"Cell Clinics," CMOS/MEMS hybrid microsystems for on-chip investigation of biological cells, are currently being engineered for a broad spectrum of applications including olfactory sensing, pathogen detection, cytotoxicity screening and biocompatibility characterization. In support of this effort, this research makes two primary contributions towards designing the cell-based lab-on-a-chip systems.

Firstly it develops CMOS capacitance sensors for characterizing cell-related properties including cell-surface attachment, cell health and growth. Assessing these properties is crucial to all kinds of cell applications. The CMOS sensors measure substrate coupling capacitances of anchorage-dependent cells cultured on-chip in a standard in vitro environment. The biophysical phenomenon underlying the capacitive behavior of cells is the counterionic polarization around the insulating cell bodies when exposed to weak, low frequency electric fields. The measured capacitance depends on a variety of factors related to the cell, its growth environment and the supporting substrate. These include membrane integrity, morphology, adhesion strength and substrate proximity. The demonstrated integrated cell sensing technique is non-invasive, easy-to-use and offers the unique advantage of automated real time cell monitoring without the need for disruptive external forces or biochemical labeling.

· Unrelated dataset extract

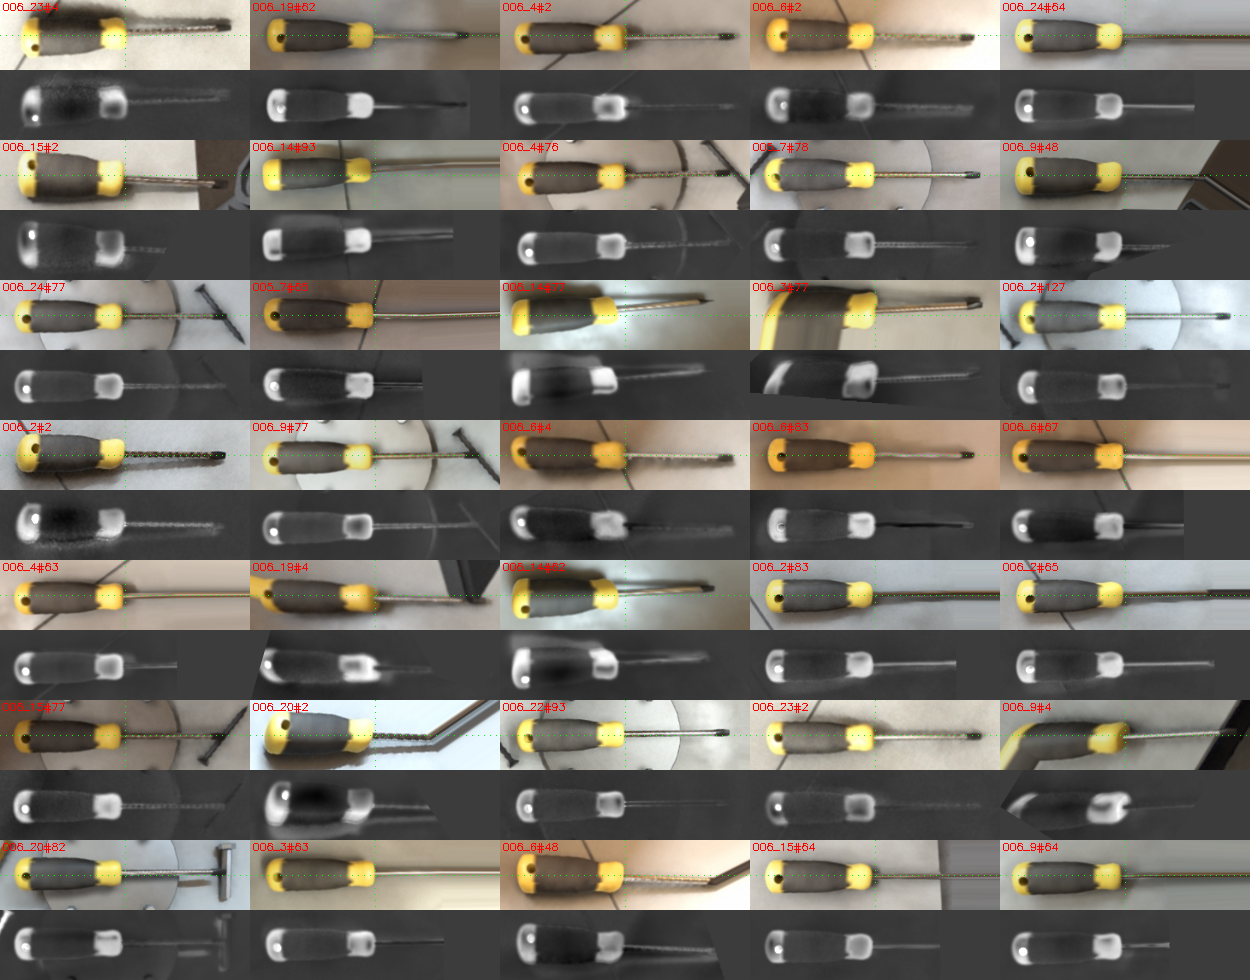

On top of the silicon-based cell sensing platform, the cell clinics microsystem comprises MEMS structures forming an array of lidded microvials for concerning single cells or small cell groups within controllable microenvironments in close proximity to the sensor sites. The opening and closing of the microvial lids are controlled by actuator hinges employing an electroactive polymer material that can electro-chemically actuate. In macro-scale setups such electrochemical actuation reactions are controlled by an electronic instrument called potentiostat. In order to enable system miniaturization and enhance portability of cell clinics, this research makes its second contribution by implementing and demonstrating a CMOS potentiostat module for in situ control of the MEMS actuators.

The original contributions of this dissertation include: (1) First generation single electrode capacitance sensors based on charge sharing for establishing proof of concept for the on-chip cell sensing approach. Demonstration of novel cell sensing applications including cell adhesion characterization, viability monitoring and proliferation tracking. (2) Second generation fully-differential rail-to-rail capacitance sensors with on-chip gain tuning capability for achieving improved performance in terms of higher sensitivity, capacitance resolution, dynamic range and noise immunity. Shielded current routing bus architectures for incorporating the capacitance measurement circuit in high density sensor arrays and conserving individual sensor performance. Mismatch compensation and sensor output offset cancelation by employing in-circuit floating gate trimming. (3) An integrated CMOS potentiostat module custom designed for in situ control of the microactuators housed in cell clinics. Demonstration of potentiostat operation for control of off-chip and on-chip electroactive polymer-based microactuators.